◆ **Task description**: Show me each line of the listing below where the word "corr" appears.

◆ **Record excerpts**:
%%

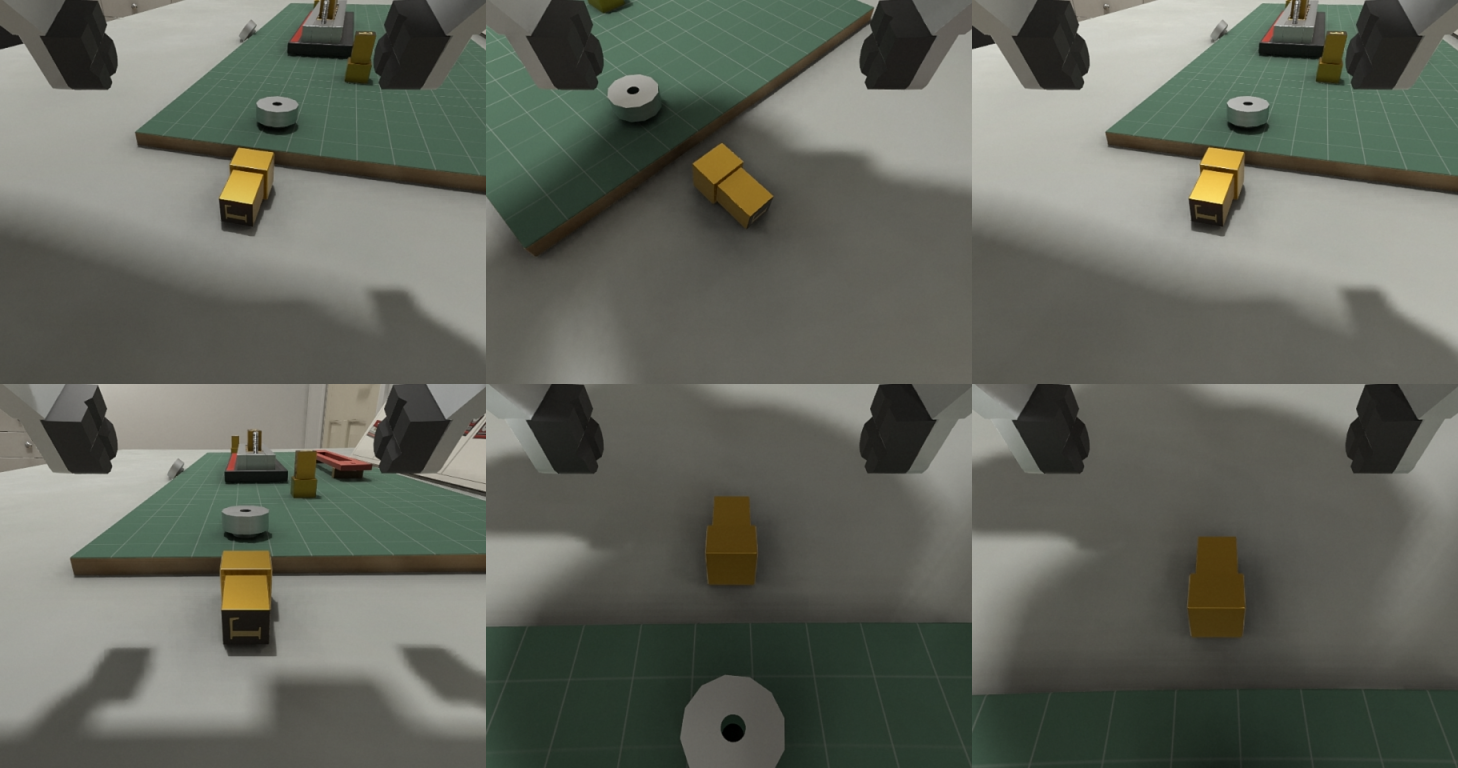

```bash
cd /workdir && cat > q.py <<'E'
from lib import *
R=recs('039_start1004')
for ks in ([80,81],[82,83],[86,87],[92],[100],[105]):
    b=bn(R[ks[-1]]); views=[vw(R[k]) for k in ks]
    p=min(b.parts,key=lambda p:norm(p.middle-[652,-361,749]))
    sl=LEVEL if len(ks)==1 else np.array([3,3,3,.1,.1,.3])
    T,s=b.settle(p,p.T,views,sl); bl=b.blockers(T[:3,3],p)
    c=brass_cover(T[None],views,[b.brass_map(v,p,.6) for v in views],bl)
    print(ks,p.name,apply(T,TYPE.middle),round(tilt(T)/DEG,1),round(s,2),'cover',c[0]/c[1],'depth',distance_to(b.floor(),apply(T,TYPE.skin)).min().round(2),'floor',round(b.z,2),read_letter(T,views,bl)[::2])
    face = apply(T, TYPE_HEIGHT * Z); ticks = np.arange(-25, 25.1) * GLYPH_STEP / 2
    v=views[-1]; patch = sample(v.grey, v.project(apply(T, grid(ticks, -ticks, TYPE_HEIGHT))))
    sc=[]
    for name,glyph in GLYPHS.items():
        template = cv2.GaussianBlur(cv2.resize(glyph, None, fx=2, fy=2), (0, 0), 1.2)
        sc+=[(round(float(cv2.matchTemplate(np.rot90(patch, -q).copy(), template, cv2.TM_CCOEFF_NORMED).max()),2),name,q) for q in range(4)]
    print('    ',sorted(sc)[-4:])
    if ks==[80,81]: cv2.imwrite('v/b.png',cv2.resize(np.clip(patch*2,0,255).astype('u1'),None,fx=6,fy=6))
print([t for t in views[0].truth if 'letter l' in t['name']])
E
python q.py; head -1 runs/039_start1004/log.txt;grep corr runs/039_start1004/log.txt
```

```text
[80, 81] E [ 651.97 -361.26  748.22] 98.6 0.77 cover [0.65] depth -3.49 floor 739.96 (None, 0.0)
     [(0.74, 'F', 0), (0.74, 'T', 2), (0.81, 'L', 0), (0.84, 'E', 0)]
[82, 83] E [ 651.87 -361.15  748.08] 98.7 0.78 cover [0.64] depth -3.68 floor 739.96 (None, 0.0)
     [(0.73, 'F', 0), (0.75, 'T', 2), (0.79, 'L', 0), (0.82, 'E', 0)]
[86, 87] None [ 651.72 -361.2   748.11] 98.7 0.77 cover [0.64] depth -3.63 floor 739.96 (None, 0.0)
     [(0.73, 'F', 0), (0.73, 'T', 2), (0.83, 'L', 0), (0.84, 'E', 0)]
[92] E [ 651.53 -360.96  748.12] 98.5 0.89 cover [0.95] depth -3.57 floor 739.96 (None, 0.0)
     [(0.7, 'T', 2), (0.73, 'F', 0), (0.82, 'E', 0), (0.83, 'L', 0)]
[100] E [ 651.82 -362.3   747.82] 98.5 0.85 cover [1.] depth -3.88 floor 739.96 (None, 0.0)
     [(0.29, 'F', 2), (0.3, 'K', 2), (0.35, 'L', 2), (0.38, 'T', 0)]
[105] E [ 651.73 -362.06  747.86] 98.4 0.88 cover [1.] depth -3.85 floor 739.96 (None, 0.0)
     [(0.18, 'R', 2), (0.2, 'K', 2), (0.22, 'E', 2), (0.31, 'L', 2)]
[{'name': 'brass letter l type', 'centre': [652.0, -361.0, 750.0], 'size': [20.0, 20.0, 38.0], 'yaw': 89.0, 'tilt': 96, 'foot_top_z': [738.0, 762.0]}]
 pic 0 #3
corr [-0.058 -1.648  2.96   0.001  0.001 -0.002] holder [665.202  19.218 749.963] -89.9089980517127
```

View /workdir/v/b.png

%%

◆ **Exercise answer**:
python q.py; head -1 runs/039_start1004/log.txt;grep corr runs/039_start1004/log.txt
corr [-0.058 -1.648  2.96   0.001  0.001 -0.002] holder [665.202  19.218 749.963] -89.9089980517127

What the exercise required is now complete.